L'antiquité de cette planète avait pourtant vu se développer des systèmes philosophiques et une culture artistique, assez comparables à la situation en Grèce, quoique d'un style très différent. Sur d'autres continents étaient aussi apparues des civilisations originales, et de nouvelles religions avaient commencé à prôner une vie basée sur le respect et l'amour d'autrui. L'esclavage avait même été sur le point d'être aboli par un empereur plus éclairé, mais trop vite assassiné... par un esclave qui craignait de «perdre son identité» si il n'avait plus de maître! Quand, quelques dizaines d'années plus tard, le cruel pouvoir scientiste se mit en place, toutes les religions furent persécutées. Mais, contrairement à ce qui s'est passé sur Terre avec les disciples de Christ, ils ne purent se maintenir, ils disparurent, comme ont disparu les Druides, les Cathares ou la douce civilisation crétoise. Pire, les scientistes développèrent une forme de «psychologie» spécialement destinée à contrer ce genre de religions et les sentiments humains compassionnés et altruistes qu'elles produisent, exaltant au contraire la «libération» de l'égocentrisme et du désir de jouissance personnel. Et, pour jouir, il fallait posséder, il fallait s'imposer, il fallait gagner, il ne fallait pas être «un faible». Ils étaient très fiers des résultats obtenus sur la caste des maîtres, grâce à l'«éducation» qu'ils donnaient à leurs adolescents. Leurs connaissances en neurologie et en génétique leur permettaient maintenant d'entreprendre des recherches sur le cerveau, afin de le «purifier» de tous les sentiments «irrationnels», recherches qui, on s'en sera douté, consommaient beaucoup d'esclaves, rendus fous et ensuite revendus à des centrales nucléaires où ils mouraient comme des mouches. Ainsi, au moment où la Terre commença à observer Ouarkatan, les seuls opposants visibles étaient les derniers «sauvages», menacés d'extinction à court terme, à moins qu'ils ne subsistent dans des réserves de chasse, terrorisés, tentant en vain de trouver des cachettes sûres ou d'échapper aux détecteurs infrarouges des chasseurs.

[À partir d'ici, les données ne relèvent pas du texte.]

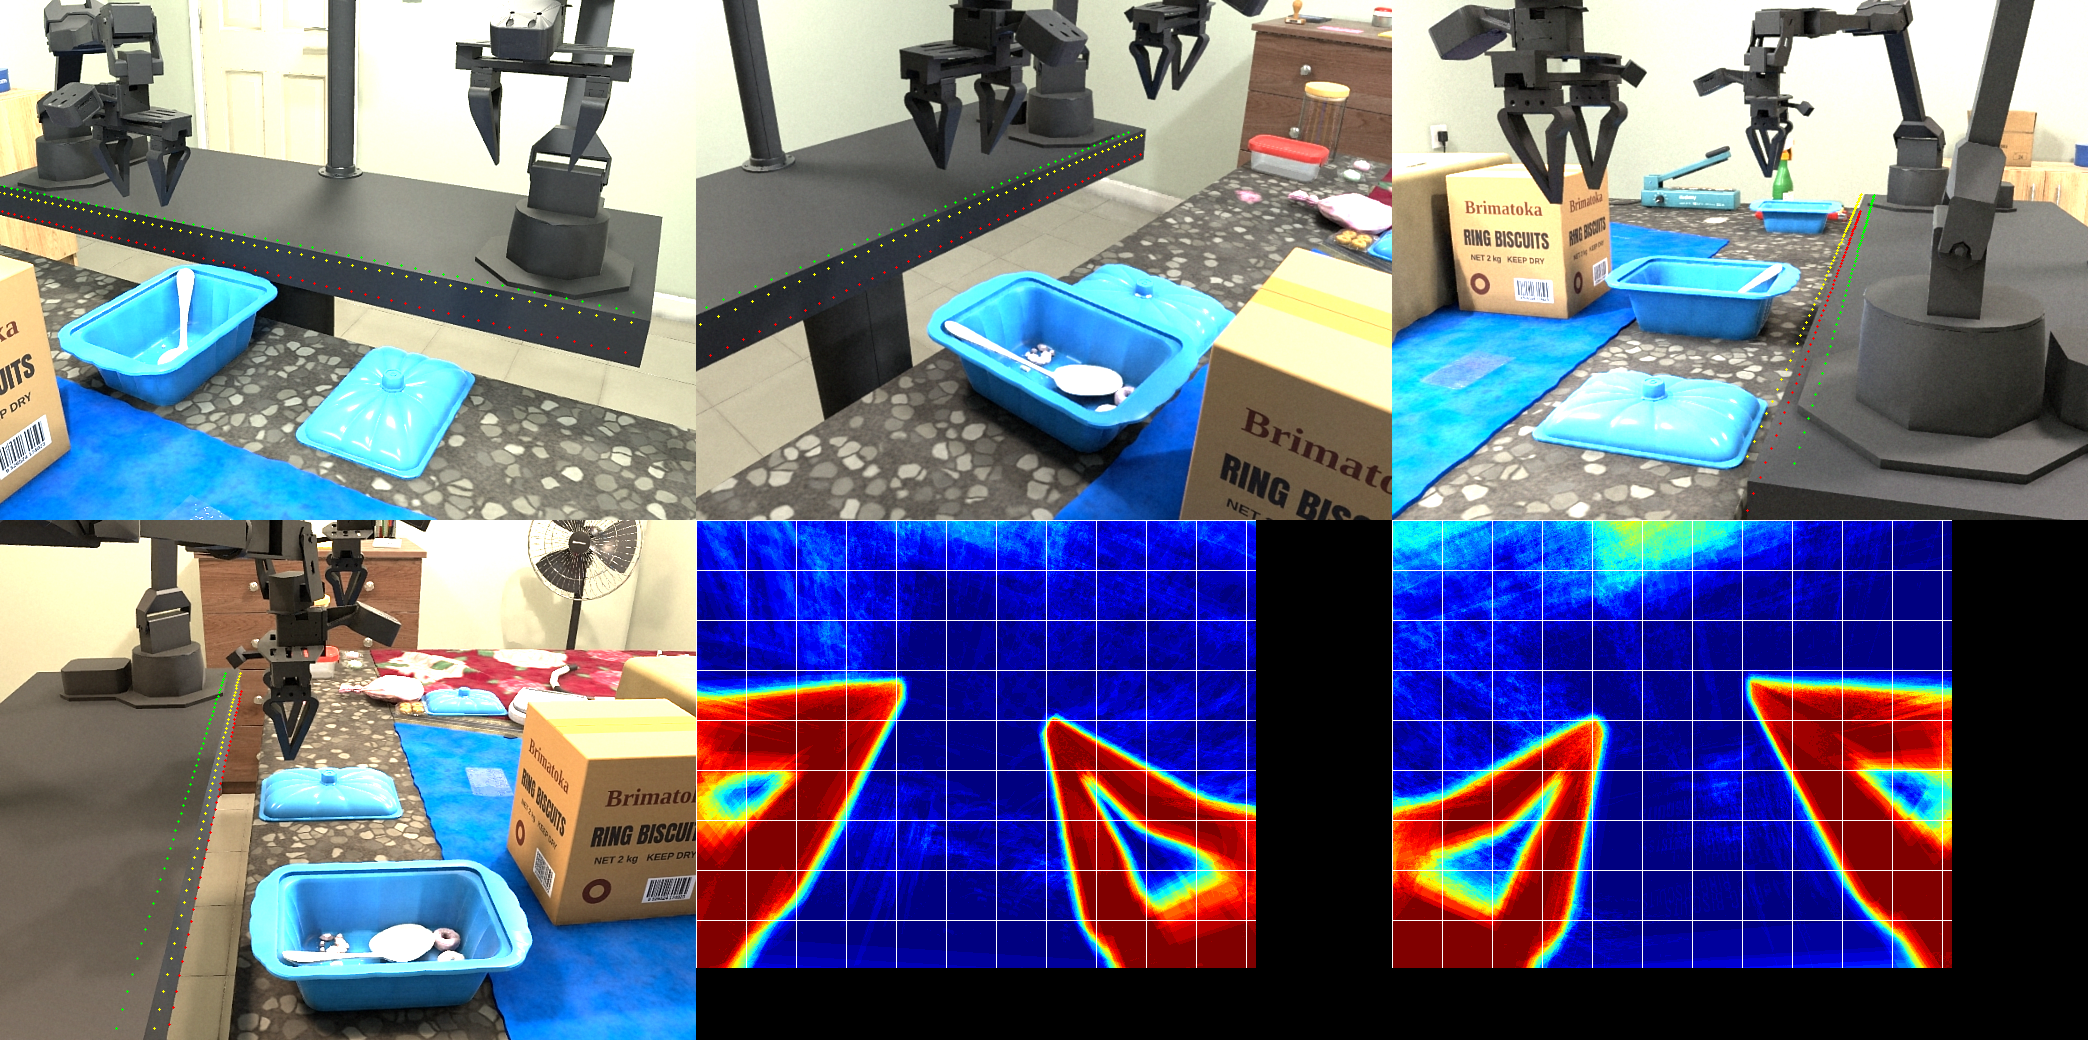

Mais le plus révoltant paradoxe fut que, malgré cet incroyable étalage de cruauté et de perversité, les penseurs terriens mirent longtemps à admettre que le régime politique ouarkien était un régime fachiste. Il fut en effet difficile de comprendre, surtout chez les intellectuels «de gauche», les «libertaires» et les capitalistes, qu'il ne s'agissait pas d'un fachisme autoritaire classique, comme le nazisme terrien de sinistre mémoire, mais au contraire d'un fachisme «libéral», simple extrapolation du capitalisme occidental du 20eme siècle ou de la «liberté» des crado-punks des années 1980-2000. En effet les attaques contre les gens et les atteintes à la liberté n'y étaient pas imposées au nom de l'ordre et du pouvoir, mais au nom de la liberté et de la jouissance égocentrique, voire du «développement personnel». Que cela mène à exactement le même résultat que le nazisme remettait durement en cause beaucoup de mouvements sociaux qui se prétendaient progressistes, mais qui en réalité ne préconisaient que l'égocentrisme et de la jouissance immédiate au détriment des autres. Aussi le statut exact de Ouarkatan fut longtemps objet de débats, certains persistant à y voir une forme de paradis «libertaire» idéal. Même si tout le monde sait très bien que le les deux livres «1984» d'Orwell et «Le Meilleur des Mondes» d'Huxley finissent pareil...

Les véritables intellectuels, artistes, spirituels et gens de coeur, eux, n'eurent bien sûr besoin d'aucune explication pour être immédiatement atterrés par l'horreur ouarkienne, même pas la notion de situations réciproques si chère à l'Epistémologie Générale.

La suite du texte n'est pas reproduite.